The resume has been a wonderful thing for many years. It’s a simple way to quickly assess the capabilities of an applicant. So far we haven’t come up with a better, simpler solution than a resume. Although, we see companies like Zappos essentially doing away with resumes. We’ll see if that goes mainstream or if it only works for a narrow use case.
One major problem with the resume world we live in is that it’s created a culture of hiring qualifications instead of talent. This is a major challenge in the hiring process and the resume as we know it today helps to perpetuate this problem. Resumes at their core are all about qualifications. Creating a resume that shows your talent and not just your qualifications is a really hard thing to do.
I was recently talking with Adam Greenberg from EMR Staffing Partners and he said something that reinforced the challenges I just described. He suggested that the problem with a stack of resumes is that it doesn’t feel like a stack of people. The resume seems very disconnected from the human that’s connected on the other end.
I don’t think this is the case for all hiring managers, but I’ve seen what Adam describes as well. When evaluating a resume, it’s easy to just consider the qualifications listed and not consider the talent found on the other end of the resume. Yes, there’s a human attached to every resume and as humans we can learn, grow, and adapt.
Certainly I’m not saying we should blindly hire people that aren’t qualified. However, I’ve heard over and over again from recruiters and hiring managers that they’ll often include a talented, but not qualified person in their pool of candidates and after the interview process they end up hiring the unqualified, but talented individual.
Have you seen this in action in your organization? Is this a good or a bad thing?
After 5 years of looking for employment in the Health Care field – I have a Masters in Public Policy Administration – and 15 years industry in Health Insurance Payer, Collections, Sales and Advocacy – over 400 applications – 2 call backs.
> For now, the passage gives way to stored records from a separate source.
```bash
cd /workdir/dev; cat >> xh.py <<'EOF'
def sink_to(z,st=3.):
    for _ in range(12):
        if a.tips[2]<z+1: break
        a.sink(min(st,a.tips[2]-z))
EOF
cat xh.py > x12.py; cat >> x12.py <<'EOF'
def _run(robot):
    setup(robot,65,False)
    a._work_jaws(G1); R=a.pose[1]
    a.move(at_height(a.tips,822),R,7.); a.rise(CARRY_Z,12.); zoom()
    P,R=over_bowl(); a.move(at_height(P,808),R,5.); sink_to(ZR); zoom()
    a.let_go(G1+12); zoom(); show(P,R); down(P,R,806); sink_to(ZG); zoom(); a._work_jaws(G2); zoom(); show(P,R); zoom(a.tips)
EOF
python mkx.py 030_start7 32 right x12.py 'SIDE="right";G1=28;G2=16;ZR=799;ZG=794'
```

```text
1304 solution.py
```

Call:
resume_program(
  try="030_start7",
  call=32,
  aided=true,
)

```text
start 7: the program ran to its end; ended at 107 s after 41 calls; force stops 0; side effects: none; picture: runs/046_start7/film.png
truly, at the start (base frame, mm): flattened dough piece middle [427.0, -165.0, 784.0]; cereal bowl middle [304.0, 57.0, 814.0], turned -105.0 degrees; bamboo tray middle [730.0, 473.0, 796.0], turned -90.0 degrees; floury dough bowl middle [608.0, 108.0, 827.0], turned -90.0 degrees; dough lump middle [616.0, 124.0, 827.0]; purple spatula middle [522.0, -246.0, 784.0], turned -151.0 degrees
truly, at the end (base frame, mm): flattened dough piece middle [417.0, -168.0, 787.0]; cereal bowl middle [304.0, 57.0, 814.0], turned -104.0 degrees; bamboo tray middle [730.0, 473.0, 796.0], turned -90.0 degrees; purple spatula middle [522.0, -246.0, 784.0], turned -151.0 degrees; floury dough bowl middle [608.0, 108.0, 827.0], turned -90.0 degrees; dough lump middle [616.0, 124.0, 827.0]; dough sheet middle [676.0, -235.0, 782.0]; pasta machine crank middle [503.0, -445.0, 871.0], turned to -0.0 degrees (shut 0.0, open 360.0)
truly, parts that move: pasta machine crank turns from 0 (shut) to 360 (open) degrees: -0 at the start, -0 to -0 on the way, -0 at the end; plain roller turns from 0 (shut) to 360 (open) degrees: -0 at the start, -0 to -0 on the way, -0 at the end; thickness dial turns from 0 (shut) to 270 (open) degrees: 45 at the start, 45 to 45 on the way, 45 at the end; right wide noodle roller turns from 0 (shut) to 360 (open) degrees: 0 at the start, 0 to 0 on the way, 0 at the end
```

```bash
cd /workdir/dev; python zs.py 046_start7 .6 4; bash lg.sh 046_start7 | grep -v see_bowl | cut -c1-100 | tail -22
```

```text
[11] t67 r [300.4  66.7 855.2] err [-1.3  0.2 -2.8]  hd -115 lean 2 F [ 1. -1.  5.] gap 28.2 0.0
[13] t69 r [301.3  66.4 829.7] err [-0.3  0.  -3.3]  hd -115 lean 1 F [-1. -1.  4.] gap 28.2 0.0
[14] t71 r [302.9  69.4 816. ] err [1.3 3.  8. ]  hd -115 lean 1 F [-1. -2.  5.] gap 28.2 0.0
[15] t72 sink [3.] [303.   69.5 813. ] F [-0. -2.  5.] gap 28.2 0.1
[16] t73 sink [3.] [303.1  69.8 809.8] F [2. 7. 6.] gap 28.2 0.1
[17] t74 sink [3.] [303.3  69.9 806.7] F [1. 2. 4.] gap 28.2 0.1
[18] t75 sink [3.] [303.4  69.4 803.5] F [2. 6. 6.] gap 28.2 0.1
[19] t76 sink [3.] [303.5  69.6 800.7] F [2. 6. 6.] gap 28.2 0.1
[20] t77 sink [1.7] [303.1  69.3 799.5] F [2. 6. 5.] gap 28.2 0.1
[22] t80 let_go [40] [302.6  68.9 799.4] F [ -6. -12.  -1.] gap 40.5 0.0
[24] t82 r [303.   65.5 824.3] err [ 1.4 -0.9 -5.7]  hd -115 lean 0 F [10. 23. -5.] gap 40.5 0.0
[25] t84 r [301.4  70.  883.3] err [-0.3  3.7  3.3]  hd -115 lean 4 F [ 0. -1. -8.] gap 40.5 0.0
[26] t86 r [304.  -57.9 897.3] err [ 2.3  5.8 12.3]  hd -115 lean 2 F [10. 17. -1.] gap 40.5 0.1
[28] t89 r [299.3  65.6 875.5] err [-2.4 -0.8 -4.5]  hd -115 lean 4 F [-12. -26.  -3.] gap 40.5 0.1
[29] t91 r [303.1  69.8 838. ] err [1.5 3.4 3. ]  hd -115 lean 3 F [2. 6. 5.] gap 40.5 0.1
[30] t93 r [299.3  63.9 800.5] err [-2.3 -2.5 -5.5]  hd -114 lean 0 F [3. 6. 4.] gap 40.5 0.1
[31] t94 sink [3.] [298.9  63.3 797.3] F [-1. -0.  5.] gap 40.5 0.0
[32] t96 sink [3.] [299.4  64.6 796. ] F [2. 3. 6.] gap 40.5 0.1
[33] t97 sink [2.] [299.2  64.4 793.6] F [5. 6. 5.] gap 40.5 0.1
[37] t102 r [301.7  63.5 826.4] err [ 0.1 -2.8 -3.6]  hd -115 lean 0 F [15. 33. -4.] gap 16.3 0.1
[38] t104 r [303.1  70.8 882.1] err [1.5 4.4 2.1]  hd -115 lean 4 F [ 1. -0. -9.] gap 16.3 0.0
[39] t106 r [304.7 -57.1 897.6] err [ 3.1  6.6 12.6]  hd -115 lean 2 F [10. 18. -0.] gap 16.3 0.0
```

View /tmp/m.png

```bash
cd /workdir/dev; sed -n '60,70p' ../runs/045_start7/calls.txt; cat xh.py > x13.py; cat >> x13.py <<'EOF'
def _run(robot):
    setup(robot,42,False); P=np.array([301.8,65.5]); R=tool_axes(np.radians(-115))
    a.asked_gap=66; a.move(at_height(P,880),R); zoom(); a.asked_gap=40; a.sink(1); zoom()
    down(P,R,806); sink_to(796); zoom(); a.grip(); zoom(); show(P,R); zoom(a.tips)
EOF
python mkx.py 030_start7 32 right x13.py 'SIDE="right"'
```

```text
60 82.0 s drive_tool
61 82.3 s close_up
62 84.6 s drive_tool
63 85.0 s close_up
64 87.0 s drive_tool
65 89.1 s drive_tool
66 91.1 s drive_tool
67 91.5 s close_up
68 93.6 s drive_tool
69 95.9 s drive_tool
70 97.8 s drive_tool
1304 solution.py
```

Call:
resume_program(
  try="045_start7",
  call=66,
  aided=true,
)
TWO.
There is not a talent shortage – I can count less that 100 people that have read the PPACA bill in its entirety, and have a sensible, proven solutions to it – my phone should have rang.
In the last 5 years – 9 of the 12 predictions I made about that bill have come true; the last one being corporate inversions to avoid the legislation all together – there are 3 left; and ya’ll are right on track to hit them.
Which is why I am overseas, and away from the chaos.
You want solutions out of and away from that law? – should have hired me when I was cheap.
Watching it from the sidelines – I make money when it fails – so I am in no hurry to solve it.
Health Care Hit-Man
PS #10 is when large employers decide to self fund and opt out of the ‘exchanges’ ~ watch for it.